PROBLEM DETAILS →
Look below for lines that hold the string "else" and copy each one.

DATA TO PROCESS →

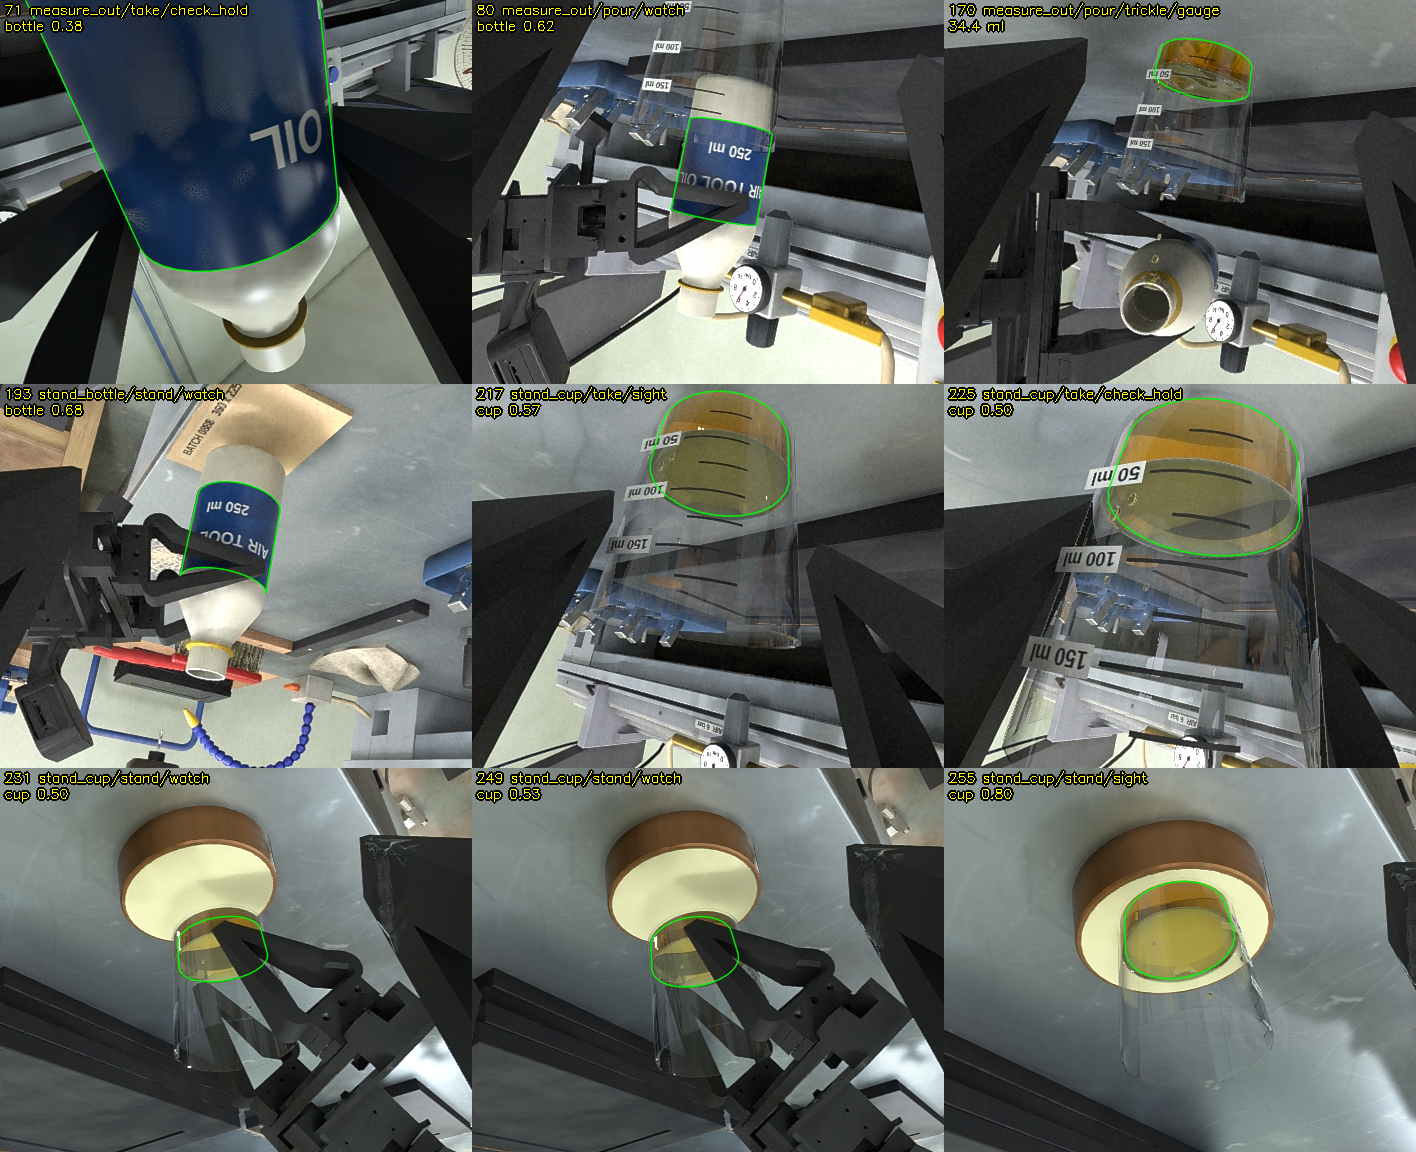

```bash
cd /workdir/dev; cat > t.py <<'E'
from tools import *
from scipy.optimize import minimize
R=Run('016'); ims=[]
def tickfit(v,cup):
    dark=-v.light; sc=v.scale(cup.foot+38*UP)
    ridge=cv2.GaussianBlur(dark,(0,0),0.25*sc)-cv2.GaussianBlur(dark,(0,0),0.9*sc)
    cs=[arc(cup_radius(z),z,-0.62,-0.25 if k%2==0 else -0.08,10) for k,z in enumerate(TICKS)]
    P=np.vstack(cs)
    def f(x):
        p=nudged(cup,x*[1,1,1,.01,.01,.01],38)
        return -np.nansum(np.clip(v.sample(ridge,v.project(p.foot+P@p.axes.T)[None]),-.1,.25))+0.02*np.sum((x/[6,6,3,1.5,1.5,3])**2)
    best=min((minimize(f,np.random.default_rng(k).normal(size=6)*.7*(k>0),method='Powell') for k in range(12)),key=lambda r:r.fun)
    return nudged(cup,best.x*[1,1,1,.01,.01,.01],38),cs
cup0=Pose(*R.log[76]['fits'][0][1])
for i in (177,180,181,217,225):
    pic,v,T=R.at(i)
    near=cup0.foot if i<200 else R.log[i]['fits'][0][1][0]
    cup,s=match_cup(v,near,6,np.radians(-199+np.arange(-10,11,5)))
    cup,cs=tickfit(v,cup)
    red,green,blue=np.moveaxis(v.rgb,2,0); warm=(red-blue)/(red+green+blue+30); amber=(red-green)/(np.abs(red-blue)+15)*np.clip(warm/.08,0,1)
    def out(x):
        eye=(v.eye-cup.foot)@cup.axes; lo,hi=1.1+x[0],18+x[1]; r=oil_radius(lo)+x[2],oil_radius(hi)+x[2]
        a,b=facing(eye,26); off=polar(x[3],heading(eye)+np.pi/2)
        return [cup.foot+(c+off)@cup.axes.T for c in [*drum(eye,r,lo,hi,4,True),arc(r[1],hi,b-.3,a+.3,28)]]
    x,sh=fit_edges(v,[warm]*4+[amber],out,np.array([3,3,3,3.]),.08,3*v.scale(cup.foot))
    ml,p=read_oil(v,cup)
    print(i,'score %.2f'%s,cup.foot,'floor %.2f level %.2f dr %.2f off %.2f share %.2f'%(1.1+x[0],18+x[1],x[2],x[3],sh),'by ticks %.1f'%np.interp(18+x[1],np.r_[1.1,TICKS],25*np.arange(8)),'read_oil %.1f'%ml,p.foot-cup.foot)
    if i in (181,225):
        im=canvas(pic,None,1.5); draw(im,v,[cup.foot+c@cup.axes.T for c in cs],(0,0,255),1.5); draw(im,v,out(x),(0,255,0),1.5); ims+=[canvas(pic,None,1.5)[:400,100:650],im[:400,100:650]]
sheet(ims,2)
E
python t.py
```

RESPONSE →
    cs=[arc(cup_radius(z),z,-0.62,-0.25 if k%2==0 else -0.08,10) for k,z in enumerate(TICKS)]
    near=cup0.foot if i<200 else R.log[i]['fits'][0][1][0]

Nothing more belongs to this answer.